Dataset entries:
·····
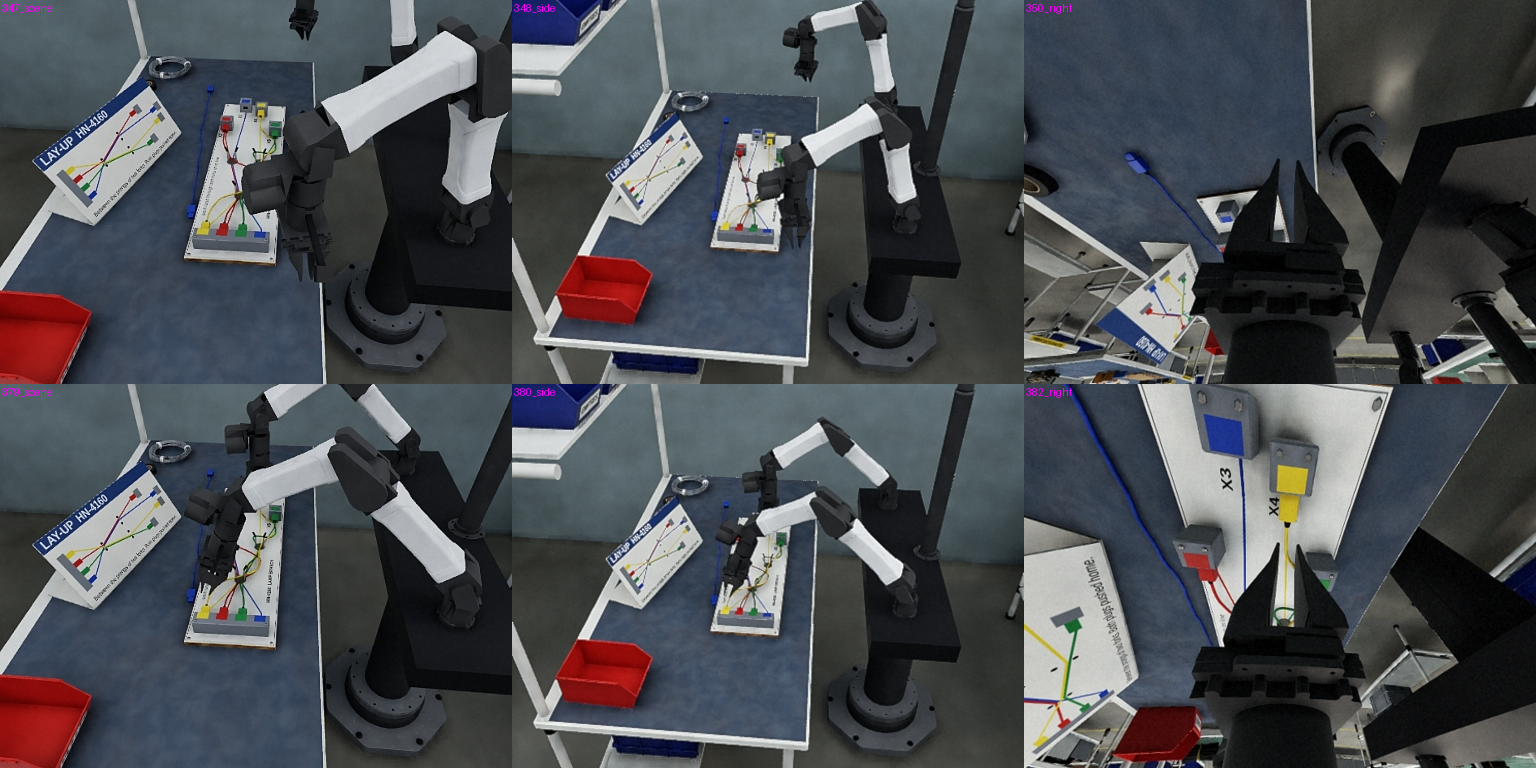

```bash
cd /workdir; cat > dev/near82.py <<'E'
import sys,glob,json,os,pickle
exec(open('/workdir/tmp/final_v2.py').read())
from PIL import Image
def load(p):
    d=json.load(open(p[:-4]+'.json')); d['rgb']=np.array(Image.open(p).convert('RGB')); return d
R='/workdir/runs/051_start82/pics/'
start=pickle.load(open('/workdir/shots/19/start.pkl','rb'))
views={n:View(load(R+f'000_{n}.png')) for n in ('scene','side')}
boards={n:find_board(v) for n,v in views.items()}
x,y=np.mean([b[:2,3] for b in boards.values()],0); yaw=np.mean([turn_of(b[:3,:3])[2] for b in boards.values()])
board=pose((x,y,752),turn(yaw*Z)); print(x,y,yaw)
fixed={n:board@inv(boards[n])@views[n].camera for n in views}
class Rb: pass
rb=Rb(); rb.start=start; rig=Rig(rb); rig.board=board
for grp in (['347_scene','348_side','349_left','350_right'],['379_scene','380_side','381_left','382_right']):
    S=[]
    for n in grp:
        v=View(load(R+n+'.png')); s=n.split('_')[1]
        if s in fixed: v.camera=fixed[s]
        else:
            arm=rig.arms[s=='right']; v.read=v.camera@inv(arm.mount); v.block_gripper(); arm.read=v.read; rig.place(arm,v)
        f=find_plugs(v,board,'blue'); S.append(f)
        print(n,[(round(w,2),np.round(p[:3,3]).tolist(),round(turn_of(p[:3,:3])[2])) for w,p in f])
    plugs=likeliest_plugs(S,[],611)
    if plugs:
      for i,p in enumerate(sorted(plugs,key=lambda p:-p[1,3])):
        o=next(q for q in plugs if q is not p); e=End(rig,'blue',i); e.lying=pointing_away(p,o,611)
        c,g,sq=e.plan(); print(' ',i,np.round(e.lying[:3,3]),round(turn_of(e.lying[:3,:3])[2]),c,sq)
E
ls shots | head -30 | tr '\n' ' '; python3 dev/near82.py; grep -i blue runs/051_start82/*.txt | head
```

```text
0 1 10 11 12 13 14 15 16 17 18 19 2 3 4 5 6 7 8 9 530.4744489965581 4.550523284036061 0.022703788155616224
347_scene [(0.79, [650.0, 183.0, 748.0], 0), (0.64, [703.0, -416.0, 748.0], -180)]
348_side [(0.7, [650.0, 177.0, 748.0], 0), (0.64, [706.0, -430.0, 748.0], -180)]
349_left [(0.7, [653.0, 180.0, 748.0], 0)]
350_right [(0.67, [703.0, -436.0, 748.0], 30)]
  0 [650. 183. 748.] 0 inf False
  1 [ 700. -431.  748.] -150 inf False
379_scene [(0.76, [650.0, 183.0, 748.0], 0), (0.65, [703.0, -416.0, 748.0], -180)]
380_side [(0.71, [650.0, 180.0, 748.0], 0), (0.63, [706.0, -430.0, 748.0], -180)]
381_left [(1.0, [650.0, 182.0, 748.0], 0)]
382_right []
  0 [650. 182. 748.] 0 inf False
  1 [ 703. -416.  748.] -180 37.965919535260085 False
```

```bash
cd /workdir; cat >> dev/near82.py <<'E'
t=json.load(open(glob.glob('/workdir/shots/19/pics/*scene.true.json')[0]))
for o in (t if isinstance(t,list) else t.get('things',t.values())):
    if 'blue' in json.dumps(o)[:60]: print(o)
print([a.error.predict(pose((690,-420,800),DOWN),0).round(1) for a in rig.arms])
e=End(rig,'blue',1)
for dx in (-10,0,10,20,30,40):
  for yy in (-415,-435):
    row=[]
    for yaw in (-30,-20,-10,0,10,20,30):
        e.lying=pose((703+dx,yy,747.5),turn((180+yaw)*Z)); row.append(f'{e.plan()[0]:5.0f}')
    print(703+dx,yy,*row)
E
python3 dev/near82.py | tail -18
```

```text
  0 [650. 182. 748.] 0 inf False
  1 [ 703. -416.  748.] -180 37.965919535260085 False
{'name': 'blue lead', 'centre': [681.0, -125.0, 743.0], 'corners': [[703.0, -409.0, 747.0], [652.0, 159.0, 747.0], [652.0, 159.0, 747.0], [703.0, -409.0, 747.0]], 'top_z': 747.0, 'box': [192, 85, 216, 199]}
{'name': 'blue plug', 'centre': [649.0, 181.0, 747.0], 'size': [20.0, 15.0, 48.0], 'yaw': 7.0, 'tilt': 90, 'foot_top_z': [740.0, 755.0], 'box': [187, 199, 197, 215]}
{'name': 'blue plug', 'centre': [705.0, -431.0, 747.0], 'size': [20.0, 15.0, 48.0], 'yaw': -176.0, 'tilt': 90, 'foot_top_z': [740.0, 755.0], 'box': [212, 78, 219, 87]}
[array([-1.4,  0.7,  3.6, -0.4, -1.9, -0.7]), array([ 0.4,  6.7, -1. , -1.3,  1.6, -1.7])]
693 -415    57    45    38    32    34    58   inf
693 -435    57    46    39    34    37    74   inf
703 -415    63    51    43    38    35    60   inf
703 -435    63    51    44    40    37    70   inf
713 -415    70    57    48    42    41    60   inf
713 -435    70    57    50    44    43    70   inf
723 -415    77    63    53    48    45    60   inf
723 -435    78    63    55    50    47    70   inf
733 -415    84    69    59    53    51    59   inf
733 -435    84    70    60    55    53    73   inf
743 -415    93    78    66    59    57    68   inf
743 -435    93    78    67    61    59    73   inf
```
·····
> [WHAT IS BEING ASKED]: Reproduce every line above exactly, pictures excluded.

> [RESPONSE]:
```bash
cd /workdir; cat > dev/near82.py <<'E'
import sys,glob,json,os,pickle
exec(open('/workdir/tmp/final_v2.py').read())
from PIL import Image
def load(p):
    d=json.load(open(p[:-4]+'.json')); d['rgb']=np.array(Image.open(p).convert('RGB')); return d
R='/workdir/runs/051_start82/pics/'
start=pickle.load(open('/workdir/shots/19/start.pkl','rb'))
views={n:View(load(R+f'000_{n}.png')) for n in ('scene','side')}
boards={n:find_board(v) for n,v in views.items()}
x,y=np.mean([b[:2,3] for b in boards.values()],0); yaw=np.mean([turn_of(b[:3,:3])[2] for b in boards.values()])
board=pose((x,y,752),turn(yaw*Z)); print(x,y,yaw)
fixed={n:board@inv(boards[n])@views[n].camera for n in views}
class Rb: pass
rb=Rb(); rb.start=start; rig=Rig(rb); rig.board=board
for grp in (['347_scene','348_side','349_left','350_right'],['379_scene','380_side','381_left','382_right']):
    S=[]
    for n in grp:
        v=View(load(R+n+'.png')); s=n.split('_')[1]
        if s in fixed: v.camera=fixed[s]
        else:
            arm=rig.arms[s=='right']; v.read=v.camera@inv(arm.mount); v.block_gripper(); arm.read=v.read; rig.place(arm,v)
        f=find_plugs(v,board,'blue'); S.append(f)
        print(n,[(round(w,2),np.round(p[:3,3]).tolist(),round(turn_of(p[:3,:3])[2])) for w,p in f])
    plugs=likeliest_plugs(S,[],611)
    if plugs:
      for i,p in enumerate(sorted(plugs,key=lambda p:-p[1,3])):
        o=next(q for q in plugs if q is not p); e=End(rig,'blue',i); e.lying=pointing_away(p,o,611)
        c,g,sq=e.plan(); print(' ',i,np.round(e.lying[:3,3]),round(turn_of(e.lying[:3,:3])[2]),c,sq)
E
ls shots | head -30 | tr '\n' ' '; python3 dev/near82.py; grep -i blue runs/051_start82/*.txt | head
```

```text
0 1 10 11 12 13 14 15 16 17 18 19 2 3 4 5 6 7 8 9 530.4744489965581 4.550523284036061 0.022703788155616224
347_scene [(0.79, [650.0, 183.0, 748.0], 0), (0.64, [703.0, -416.0, 748.0], -180)]
348_side [(0.7, [650.0, 177.0, 748.0], 0), (0.64, [706.0, -430.0, 748.0], -180)]
349_left [(0.7, [653.0, 180.0, 748.0], 0)]
350_right [(0.67, [703.0, -436.0, 748.0], 30)]
  0 [650. 183. 748.] 0 inf False
  1 [ 700. -431.  748.] -150 inf False
379_scene [(0.76, [650.0, 183.0, 748.0], 0), (0.65, [703.0, -416.0, 748.0], -180)]
380_side [(0.71, [650.0, 180.0, 748.0], 0), (0.63, [706.0, -430.0, 748.0], -180)]
381_left [(1.0, [650.0, 182.0, 748.0], 0)]
382_right []
  0 [650. 182. 748.] 0 inf False
  1 [ 703. -416.  748.] -180 37.965919535260085 False
```

```bash
cd /workdir; cat >> dev/near82.py <<'E'
t=json.load(open(glob.glob('/workdir/shots/19/pics/*scene.true.json')[0]))
for o in (t if isinstance(t,list) else t.get('things',t.values())):
    if 'blue' in json.dumps(o)[:60]: print(o)
print([a.error.predict(pose((690,-420,800),DOWN),0).round(1) for a in rig.arms])
e=End(rig,'blue',1)
for dx in (-10,0,10,20,30,40):
  for yy in (-415,-435):
    row=[]
    for yaw in (-30,-20,-10,0,10,20,30):
        e.lying=pose((703+dx,yy,747.5),turn((180+yaw)*Z)); row.append(f'{e.plan()[0]:5.0f}')
    print(703+dx,yy,*row)
E
python3 dev/near82.py | tail -18
```

```text
  0 [650. 182. 748.] 0 inf False
  1 [ 703. -416.  748.] -180 37.965919535260085 False
{'name': 'blue lead', 'centre': [681.0, -125.0, 743.0], 'corners': [[703.0, -409.0, 747.0], [652.0, 159.0, 747.0], [652.0, 159.0, 747.0], [703.0, -409.0, 747.0]], 'top_z': 747.0, 'box': [192, 85, 216, 199]}
{'name': 'blue plug', 'centre': [649.0, 181.0, 747.0], 'size': [20.0, 15.0, 48.0], 'yaw': 7.0, 'tilt': 90, 'foot_top_z': [740.0, 755.0], 'box': [187, 199, 197, 215]}
{'name': 'blue plug', 'centre': [705.0, -431.0, 747.0], 'size': [20.0, 15.0, 48.0], 'yaw': -176.0, 'tilt': 90, 'foot_top_z': [740.0, 755.0], 'box': [212, 78, 219, 87]}
[array([-1.4,  0.7,  3.6, -0.4, -1.9, -0.7]), array([ 0.4,  6.7, -1. , -1.3,  1.6, -1.7])]
693 -415    57    45    38    32    34    58   inf
693 -435    57    46    39    34    37    74   inf
703 -415    63    51    43    38    35    60   inf
703 -435    63    51    44    40    37    70   inf
713 -415    70    57    48    42    41    60   inf
713 -435    70    57    50    44    43    70   inf
723 -415    77    63    53    48    45    60   inf
723 -435    78    63    55    50    47    70   inf
733 -415    84    69    59    53    51    59   inf
733 -435    84    70    60    55    53    73   inf
743 -415    93    78    66    59    57    68   inf
743 -435    93    78    67    61    59    73   inf
```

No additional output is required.